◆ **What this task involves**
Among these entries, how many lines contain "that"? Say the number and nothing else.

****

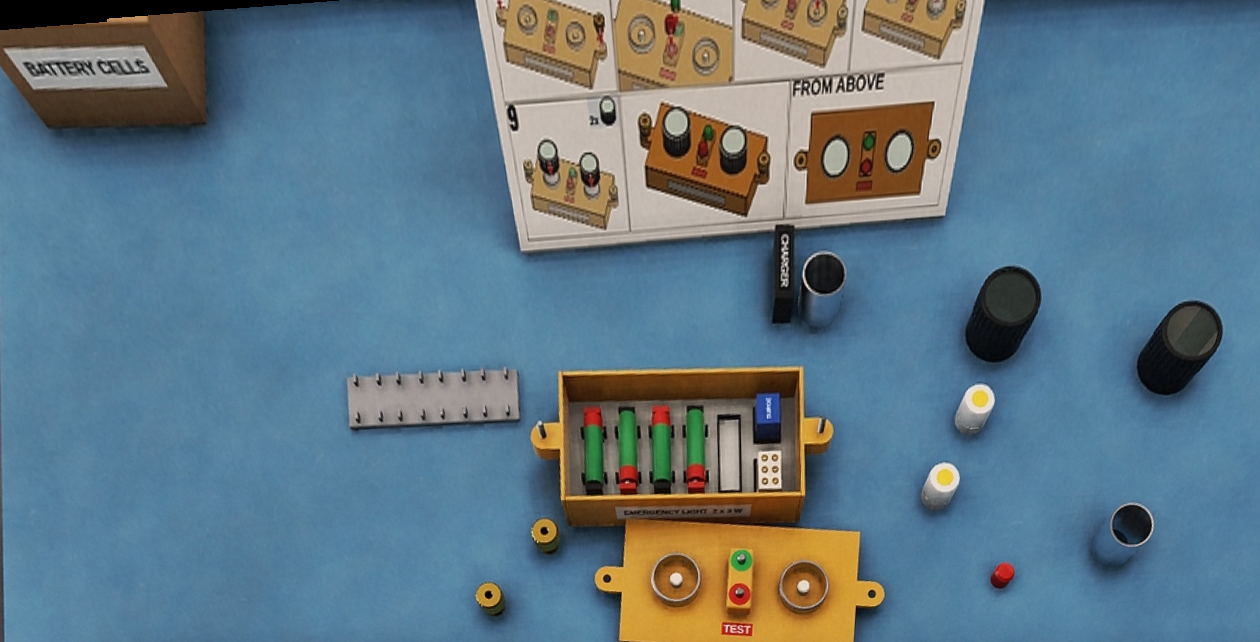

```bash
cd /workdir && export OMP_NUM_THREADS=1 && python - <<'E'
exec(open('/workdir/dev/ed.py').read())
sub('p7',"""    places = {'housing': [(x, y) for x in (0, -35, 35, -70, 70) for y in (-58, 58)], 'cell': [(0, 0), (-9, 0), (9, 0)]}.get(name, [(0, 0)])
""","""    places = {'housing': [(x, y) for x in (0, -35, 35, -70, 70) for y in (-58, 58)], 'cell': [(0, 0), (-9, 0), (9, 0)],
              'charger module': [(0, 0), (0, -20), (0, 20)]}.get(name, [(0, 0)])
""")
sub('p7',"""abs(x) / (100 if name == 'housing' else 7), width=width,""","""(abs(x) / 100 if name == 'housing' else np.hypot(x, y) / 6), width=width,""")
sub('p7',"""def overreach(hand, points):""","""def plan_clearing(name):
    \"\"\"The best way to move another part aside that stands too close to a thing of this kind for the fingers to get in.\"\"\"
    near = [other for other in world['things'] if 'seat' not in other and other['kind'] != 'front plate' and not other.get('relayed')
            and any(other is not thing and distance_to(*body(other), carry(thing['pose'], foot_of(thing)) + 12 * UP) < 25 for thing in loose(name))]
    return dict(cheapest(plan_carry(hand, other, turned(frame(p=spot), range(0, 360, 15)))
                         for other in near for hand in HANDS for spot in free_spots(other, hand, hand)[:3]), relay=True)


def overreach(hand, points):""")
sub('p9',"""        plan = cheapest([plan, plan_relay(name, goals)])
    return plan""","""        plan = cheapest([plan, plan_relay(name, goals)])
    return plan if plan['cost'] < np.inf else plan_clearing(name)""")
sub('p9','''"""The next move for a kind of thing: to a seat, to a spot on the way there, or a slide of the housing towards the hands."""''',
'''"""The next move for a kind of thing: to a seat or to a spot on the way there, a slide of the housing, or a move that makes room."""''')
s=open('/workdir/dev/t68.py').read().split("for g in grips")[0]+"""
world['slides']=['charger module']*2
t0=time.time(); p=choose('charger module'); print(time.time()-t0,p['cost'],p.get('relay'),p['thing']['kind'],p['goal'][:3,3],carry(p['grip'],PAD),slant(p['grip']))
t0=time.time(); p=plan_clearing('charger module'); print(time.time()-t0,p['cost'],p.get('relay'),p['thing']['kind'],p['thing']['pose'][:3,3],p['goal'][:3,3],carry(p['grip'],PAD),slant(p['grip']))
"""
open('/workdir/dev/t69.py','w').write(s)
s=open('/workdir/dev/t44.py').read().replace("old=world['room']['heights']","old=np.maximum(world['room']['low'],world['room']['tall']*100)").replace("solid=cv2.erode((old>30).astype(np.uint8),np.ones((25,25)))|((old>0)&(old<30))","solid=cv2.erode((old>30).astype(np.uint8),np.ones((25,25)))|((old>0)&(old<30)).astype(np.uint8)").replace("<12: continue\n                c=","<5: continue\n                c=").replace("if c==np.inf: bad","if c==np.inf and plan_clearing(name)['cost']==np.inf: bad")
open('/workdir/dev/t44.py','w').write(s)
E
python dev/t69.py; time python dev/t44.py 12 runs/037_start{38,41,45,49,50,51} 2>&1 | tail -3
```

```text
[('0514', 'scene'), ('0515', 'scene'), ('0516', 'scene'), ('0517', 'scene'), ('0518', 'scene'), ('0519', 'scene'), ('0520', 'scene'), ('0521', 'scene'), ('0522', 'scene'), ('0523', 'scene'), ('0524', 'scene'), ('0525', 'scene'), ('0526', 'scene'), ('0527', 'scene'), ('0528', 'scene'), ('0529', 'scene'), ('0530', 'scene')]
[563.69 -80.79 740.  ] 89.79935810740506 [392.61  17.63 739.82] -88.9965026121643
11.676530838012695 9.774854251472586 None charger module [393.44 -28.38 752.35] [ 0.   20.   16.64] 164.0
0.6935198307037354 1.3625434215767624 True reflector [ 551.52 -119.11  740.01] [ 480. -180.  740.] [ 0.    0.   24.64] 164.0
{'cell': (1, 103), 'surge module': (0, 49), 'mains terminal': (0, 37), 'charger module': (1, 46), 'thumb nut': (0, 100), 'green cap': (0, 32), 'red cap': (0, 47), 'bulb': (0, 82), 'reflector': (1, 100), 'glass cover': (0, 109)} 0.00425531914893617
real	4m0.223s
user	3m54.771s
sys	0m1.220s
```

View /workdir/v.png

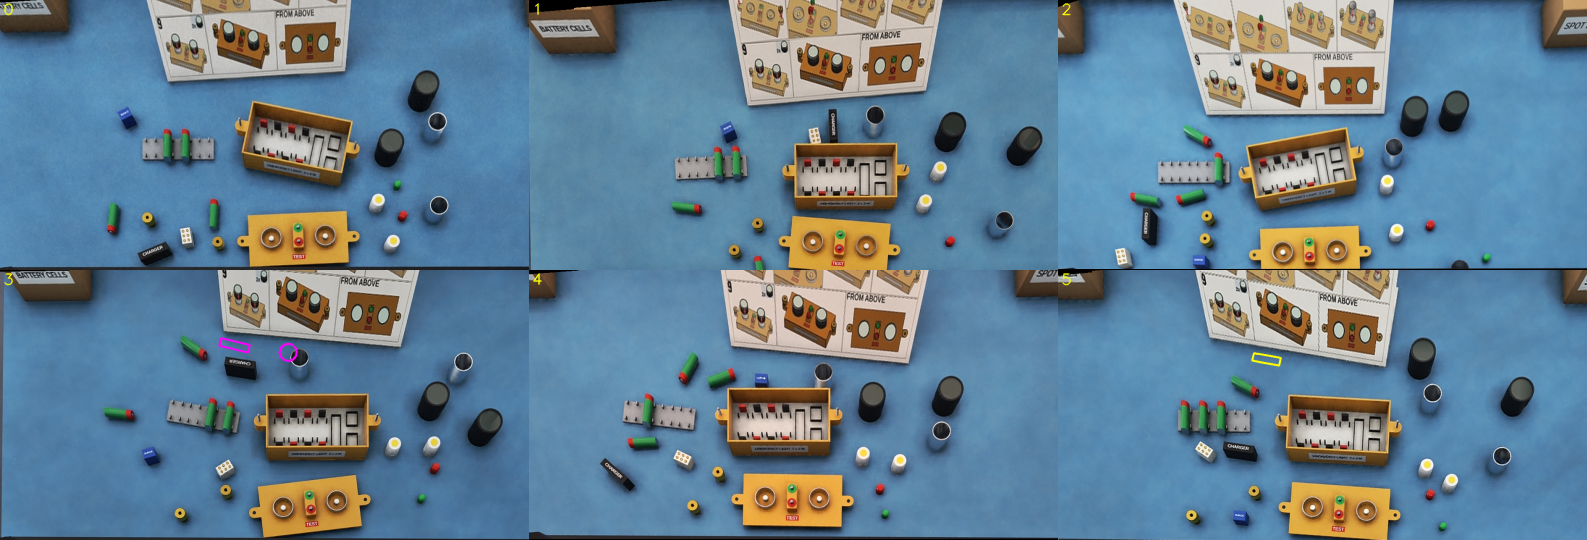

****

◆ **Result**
2